Searene
Searene

Reputation: 27604

Why can't I convert a two-dimensional array to a two-dimensional pointer in C?

Why does the following program give a 'conversion' : cannot convert from int[1][1] to int** error? I am compiling with VS2008 under Windows 7.

int main(){
    int a[1][1] = {0};
    int **p = a;
}

Upvotes: 2

Views: 837

Answers (2)

hugomg
hugomg

Reputation: 69944

You can only convert arrays to pointers one time.
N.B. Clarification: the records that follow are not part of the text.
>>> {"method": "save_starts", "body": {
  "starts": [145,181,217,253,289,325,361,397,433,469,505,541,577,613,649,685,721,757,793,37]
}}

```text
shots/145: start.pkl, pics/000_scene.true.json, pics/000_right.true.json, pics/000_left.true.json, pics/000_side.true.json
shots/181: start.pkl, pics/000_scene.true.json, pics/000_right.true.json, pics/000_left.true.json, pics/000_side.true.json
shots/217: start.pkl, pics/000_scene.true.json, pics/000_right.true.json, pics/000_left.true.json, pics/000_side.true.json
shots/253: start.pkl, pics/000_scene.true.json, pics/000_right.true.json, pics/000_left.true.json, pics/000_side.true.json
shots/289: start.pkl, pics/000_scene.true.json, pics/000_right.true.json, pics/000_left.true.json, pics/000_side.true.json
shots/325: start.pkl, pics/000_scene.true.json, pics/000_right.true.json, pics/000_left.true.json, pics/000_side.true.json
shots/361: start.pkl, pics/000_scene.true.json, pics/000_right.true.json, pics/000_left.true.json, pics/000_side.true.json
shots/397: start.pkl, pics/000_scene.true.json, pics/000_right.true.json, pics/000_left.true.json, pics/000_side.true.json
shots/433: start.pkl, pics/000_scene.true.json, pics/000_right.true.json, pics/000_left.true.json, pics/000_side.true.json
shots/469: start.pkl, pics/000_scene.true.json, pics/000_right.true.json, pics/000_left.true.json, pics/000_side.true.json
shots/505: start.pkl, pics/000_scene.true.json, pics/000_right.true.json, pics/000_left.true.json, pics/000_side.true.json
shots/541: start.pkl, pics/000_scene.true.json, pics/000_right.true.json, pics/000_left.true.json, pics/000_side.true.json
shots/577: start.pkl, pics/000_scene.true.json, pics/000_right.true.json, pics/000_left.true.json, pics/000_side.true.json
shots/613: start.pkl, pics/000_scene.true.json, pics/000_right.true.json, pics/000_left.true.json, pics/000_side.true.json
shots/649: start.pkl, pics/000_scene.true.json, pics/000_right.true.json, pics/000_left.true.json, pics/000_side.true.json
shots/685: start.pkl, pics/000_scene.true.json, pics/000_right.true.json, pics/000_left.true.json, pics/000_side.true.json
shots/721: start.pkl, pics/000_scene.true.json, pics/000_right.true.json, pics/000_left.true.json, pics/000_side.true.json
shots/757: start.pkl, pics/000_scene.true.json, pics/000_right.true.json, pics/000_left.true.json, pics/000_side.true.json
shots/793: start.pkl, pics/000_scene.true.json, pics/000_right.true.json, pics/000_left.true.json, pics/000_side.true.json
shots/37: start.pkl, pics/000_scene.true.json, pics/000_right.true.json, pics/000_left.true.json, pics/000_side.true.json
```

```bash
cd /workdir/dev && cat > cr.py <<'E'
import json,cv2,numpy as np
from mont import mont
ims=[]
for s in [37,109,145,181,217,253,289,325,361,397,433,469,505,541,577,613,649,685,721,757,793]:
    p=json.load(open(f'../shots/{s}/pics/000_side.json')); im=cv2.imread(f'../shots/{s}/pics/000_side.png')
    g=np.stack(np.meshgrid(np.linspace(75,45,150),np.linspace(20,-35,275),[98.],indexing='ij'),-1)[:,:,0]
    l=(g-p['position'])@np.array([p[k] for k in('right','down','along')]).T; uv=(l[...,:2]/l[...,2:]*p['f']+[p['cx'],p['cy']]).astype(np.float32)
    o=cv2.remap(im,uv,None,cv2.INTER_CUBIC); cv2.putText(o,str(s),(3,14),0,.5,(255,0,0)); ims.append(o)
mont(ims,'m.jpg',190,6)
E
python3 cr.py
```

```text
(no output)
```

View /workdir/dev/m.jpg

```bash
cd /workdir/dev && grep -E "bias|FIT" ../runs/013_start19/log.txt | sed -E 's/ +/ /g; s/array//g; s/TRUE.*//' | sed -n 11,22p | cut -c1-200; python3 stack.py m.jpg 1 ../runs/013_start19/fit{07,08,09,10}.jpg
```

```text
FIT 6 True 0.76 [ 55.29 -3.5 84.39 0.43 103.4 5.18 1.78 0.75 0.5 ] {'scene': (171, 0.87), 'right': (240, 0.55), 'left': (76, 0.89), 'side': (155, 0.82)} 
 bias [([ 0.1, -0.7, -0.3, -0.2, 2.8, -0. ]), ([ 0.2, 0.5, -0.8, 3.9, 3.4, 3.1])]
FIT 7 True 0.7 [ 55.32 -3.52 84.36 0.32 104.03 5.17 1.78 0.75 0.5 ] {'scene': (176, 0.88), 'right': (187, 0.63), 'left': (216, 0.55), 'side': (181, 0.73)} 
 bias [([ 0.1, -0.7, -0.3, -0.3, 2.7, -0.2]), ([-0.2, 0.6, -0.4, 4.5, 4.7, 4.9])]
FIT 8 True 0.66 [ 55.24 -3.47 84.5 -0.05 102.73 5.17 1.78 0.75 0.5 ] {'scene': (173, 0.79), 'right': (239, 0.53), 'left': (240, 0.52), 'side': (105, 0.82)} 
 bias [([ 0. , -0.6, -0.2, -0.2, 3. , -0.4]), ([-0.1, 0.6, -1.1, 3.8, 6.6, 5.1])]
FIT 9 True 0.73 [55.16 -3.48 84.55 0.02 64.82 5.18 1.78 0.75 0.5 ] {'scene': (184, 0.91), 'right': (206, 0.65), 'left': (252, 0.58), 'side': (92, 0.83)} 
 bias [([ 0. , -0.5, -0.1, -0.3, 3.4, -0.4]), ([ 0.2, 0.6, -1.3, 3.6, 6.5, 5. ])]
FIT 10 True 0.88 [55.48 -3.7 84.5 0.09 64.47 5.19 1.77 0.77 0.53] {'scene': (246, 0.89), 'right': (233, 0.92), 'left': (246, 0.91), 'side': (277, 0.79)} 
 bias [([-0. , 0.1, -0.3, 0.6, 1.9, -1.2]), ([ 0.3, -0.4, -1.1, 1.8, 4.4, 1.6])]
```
The "pointers == arrays" abstraction breaks from the second level onwards.

You can do

int (*p)[1] = a; //convert an array of arrays of length 1
                 // to a pointer to arrays of length 1

But it becomes clear you cannot convert multidimentional arrays to pointers-to-pointers if you see the memory layout in each case:

//multidimentional arrays (a[][])
a -> [first row][second row][...]

//pointers to pointers (**p)
p -> [p0][p1][p2]
      |    |   |
      |    |   \-> [third row]
      |    \-----> [second row]
      \----------> [first row]

In the pointer-to-pointer approach the rows are not necessarily contiguous and there needs to be an extra array for the spine that points to the individual rows.

Upvotes: 6

Kerrek SB
Kerrek SB

Reputation: 477228

a is an array of an array of ints, so it can decay to a pointer to the first element, which is an array of ints. So you need to declare the pointer as follows:

int (*p)[1] = a;

More abstractly, if you have an array T a[N];, then a decays to a T*. In your situation, you have T = int[M], and so T* = int(*)[M].